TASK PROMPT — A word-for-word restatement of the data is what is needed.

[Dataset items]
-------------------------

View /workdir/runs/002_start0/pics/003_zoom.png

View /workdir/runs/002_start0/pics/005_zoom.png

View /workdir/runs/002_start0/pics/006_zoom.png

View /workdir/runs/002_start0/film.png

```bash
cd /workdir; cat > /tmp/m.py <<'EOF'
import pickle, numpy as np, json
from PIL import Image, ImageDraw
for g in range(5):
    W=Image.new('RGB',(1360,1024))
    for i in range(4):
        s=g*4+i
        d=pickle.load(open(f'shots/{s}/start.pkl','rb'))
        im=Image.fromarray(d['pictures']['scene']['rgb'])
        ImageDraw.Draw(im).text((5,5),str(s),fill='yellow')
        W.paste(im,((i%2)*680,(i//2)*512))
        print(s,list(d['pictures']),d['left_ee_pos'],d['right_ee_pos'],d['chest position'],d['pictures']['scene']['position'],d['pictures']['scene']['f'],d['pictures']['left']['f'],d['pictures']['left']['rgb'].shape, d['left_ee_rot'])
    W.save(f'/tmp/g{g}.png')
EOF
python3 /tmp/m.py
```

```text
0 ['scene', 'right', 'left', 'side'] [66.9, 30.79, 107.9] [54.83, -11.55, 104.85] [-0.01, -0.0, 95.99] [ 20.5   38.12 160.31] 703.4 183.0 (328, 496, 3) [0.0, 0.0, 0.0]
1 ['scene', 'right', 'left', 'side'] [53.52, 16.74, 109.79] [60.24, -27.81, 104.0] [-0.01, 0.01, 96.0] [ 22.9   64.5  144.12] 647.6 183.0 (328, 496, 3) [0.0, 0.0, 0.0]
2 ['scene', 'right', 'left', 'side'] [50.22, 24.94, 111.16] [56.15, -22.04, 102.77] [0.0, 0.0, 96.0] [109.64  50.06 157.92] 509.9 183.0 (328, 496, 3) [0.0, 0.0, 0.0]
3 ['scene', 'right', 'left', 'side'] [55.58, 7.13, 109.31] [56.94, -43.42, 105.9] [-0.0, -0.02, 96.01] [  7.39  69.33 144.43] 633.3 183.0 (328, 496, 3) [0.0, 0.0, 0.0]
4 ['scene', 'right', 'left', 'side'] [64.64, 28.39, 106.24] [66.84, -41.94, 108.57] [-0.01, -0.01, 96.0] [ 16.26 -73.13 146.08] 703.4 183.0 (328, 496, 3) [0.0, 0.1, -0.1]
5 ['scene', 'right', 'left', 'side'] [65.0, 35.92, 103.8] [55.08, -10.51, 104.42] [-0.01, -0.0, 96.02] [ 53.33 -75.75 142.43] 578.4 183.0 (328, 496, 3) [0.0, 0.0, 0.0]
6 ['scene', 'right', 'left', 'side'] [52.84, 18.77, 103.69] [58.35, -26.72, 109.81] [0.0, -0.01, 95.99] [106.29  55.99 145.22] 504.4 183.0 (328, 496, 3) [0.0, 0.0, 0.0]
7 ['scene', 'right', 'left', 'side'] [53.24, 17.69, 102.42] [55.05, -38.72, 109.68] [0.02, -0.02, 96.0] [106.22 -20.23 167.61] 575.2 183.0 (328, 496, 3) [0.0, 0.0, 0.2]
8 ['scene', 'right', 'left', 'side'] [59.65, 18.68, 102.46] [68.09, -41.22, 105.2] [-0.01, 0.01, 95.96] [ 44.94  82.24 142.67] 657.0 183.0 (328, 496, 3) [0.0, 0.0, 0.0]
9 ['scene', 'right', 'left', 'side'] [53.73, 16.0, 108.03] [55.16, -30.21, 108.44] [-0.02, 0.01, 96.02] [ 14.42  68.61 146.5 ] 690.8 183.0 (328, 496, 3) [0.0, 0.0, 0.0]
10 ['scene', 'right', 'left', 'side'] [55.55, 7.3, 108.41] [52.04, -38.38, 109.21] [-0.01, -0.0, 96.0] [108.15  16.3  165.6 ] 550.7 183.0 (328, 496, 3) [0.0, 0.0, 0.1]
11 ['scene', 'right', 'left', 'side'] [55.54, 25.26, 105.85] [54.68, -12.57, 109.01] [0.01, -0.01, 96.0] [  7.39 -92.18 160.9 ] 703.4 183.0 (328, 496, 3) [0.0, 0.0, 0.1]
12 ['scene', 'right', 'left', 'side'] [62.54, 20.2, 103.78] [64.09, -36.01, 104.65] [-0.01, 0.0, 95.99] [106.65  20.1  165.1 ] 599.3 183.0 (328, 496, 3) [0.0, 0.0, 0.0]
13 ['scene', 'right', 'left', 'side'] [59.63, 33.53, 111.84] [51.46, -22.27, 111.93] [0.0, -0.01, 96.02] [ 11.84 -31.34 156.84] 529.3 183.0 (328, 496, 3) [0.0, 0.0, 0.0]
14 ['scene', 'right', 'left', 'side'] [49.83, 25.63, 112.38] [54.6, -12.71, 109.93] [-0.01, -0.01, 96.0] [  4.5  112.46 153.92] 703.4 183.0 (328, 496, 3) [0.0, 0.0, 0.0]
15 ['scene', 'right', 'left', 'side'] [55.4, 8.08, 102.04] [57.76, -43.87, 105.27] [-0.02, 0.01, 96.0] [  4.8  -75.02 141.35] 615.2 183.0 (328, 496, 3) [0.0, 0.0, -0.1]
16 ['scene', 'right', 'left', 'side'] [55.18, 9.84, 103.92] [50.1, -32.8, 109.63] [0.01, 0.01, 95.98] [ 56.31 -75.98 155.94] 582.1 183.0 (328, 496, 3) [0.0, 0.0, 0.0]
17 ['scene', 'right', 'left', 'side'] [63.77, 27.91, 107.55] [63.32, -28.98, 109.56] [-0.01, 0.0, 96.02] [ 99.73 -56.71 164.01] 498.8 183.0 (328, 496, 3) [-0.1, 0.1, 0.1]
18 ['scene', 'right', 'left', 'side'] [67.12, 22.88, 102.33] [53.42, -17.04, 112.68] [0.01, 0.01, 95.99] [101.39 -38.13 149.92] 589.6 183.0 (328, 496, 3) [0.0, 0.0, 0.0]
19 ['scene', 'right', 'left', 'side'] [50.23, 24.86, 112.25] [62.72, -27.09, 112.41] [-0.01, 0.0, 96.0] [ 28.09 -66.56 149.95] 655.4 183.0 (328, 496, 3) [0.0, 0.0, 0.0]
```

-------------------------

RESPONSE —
View /workdir/runs/002_start0/pics/003_zoom.png

View /workdir/runs/002_start0/pics/005_zoom.png

View /workdir/runs/002_start0/pics/006_zoom.png

View /workdir/runs/002_start0/film.png

```bash
cd /workdir; cat > /tmp/m.py <<'EOF'
import pickle, numpy as np, json
from PIL import Image, ImageDraw
for g in range(5):
    W=Image.new('RGB',(1360,1024))
    for i in range(4):
        s=g*4+i
        d=pickle.load(open(f'shots/{s}/start.pkl','rb'))
        im=Image.fromarray(d['pictures']['scene']['rgb'])
        ImageDraw.Draw(im).text((5,5),str(s),fill='yellow')
        W.paste(im,((i%2)*680,(i//2)*512))
        print(s,list(d['pictures']),d['left_ee_pos'],d['right_ee_pos'],d['chest position'],d['pictures']['scene']['position'],d['pictures']['scene']['f'],d['pictures']['left']['f'],d['pictures']['left']['rgb'].shape, d['left_ee_rot'])
    W.save(f'/tmp/g{g}.png')
EOF
python3 /tmp/m.py
```

```text
0 ['scene', 'right', 'left', 'side'] [66.9, 30.79, 107.9] [54.83, -11.55, 104.85] [-0.01, -0.0, 95.99] [ 20.5   38.12 160.31] 703.4 183.0 (328, 496, 3) [0.0, 0.0, 0.0]
1 ['scene', 'right', 'left', 'side'] [53.52, 16.74, 109.79] [60.24, -27.81, 104.0] [-0.01, 0.01, 96.0] [ 22.9   64.5  144.12] 647.6 183.0 (328, 496, 3) [0.0, 0.0, 0.0]
2 ['scene', 'right', 'left', 'side'] [50.22, 24.94, 111.16] [56.15, -22.04, 102.77] [0.0, 0.0, 96.0] [109.64  50.06 157.92] 509.9 183.0 (328, 496, 3) [0.0, 0.0, 0.0]
3 ['scene', 'right', 'left', 'side'] [55.58, 7.13, 109.31] [56.94, -43.42, 105.9] [-0.0, -0.02, 96.01] [  7.39  69.33 144.43] 633.3 183.0 (328, 496, 3) [0.0, 0.0, 0.0]
4 ['scene', 'right', 'left', 'side'] [64.64, 28.39, 106.24] [66.84, -41.94, 108.57] [-0.01, -0.01, 96.0] [ 16.26 -73.13 146.08] 703.4 183.0 (328, 496, 3) [0.0, 0.1, -0.1]
5 ['scene', 'right', 'left', 'side'] [65.0, 35.92, 103.8] [55.08, -10.51, 104.42] [-0.01, -0.0, 96.02] [ 53.33 -75.75 142.43] 578.4 183.0 (328, 496, 3) [0.0, 0.0, 0.0]
6 ['scene', 'right', 'left', 'side'] [52.84, 18.77, 103.69] [58.35, -26.72, 109.81] [0.0, -0.01, 95.99] [106.29  55.99 145.22] 504.4 183.0 (328, 496, 3) [0.0, 0.0, 0.0]
7 ['scene', 'right', 'left', 'side'] [53.24, 17.69, 102.42] [55.05, -38.72, 109.68] [0.02, -0.02, 96.0] [106.22 -20.23 167.61] 575.2 183.0 (328, 496, 3) [0.0, 0.0, 0.2]
8 ['scene', 'right', 'left', 'side'] [59.65, 18.68, 102.46] [68.09, -41.22, 105.2] [-0.01, 0.01, 95.96] [ 44.94  82.24 142.67] 657.0 183.0 (328, 496, 3) [0.0, 0.0, 0.0]
9 ['scene', 'right', 'left', 'side'] [53.73, 16.0, 108.03] [55.16, -30.21, 108.44] [-0.02, 0.01, 96.02] [ 14.42  68.61 146.5 ] 690.8 183.0 (328, 496, 3) [0.0, 0.0, 0.0]
10 ['scene', 'right', 'left', 'side'] [55.55, 7.3, 108.41] [52.04, -38.38, 109.21] [-0.01, -0.0, 96.0] [108.15  16.3  165.6 ] 550.7 183.0 (328, 496, 3) [0.0, 0.0, 0.1]
11 ['scene', 'right', 'left', 'side'] [55.54, 25.26, 105.85] [54.68, -12.57, 109.01] [0.01, -0.01, 96.0] [  7.39 -92.18 160.9 ] 703.4 183.0 (328, 496, 3) [0.0, 0.0, 0.1]
12 ['scene', 'right', 'left', 'side'] [62.54, 20.2, 103.78] [64.09, -36.01, 104.65] [-0.01, 0.0, 95.99] [106.65  20.1  165.1 ] 599.3 183.0 (328, 496, 3) [0.0, 0.0, 0.0]
13 ['scene', 'right', 'left', 'side'] [59.63, 33.53, 111.84] [51.46, -22.27, 111.93] [0.0, -0.01, 96.02] [ 11.84 -31.34 156.84] 529.3 183.0 (328, 496, 3) [0.0, 0.0, 0.0]
14 ['scene', 'right', 'left', 'side'] [49.83, 25.63, 112.38] [54.6, -12.71, 109.93] [-0.01, -0.01, 96.0] [  4.5  112.46 153.92] 703.4 183.0 (328, 496, 3) [0.0, 0.0, 0.0]
15 ['scene', 'right', 'left', 'side'] [55.4, 8.08, 102.04] [57.76, -43.87, 105.27] [-0.02, 0.01, 96.0] [  4.8  -75.02 141.35] 615.2 183.0 (328, 496, 3) [0.0, 0.0, -0.1]
16 ['scene', 'right', 'left', 'side'] [55.18, 9.84, 103.92] [50.1, -32.8, 109.63] [0.01, 0.01, 95.98] [ 56.31 -75.98 155.94] 582.1 183.0 (328, 496, 3) [0.0, 0.0, 0.0]
17 ['scene', 'right', 'left', 'side'] [63.77, 27.91, 107.55] [63.32, -28.98, 109.56] [-0.01, 0.0, 96.02] [ 99.73 -56.71 164.01] 498.8 183.0 (328, 496, 3) [-0.1, 0.1, 0.1]
18 ['scene', 'right', 'left', 'side'] [67.12, 22.88, 102.33] [53.42, -17.04, 112.68] [0.01, 0.01, 95.99] [101.39 -38.13 149.92] 589.6 183.0 (328, 496, 3) [0.0, 0.0, 0.0]
19 ['scene', 'right', 'left', 'side'] [50.23, 24.86, 112.25] [62.72, -27.09, 112.41] [-0.01, 0.0, 96.0] [ 28.09 -66.56 149.95] 655.4 183.0 (328, 496, 3) [0.0, 0.0, 0.0]
```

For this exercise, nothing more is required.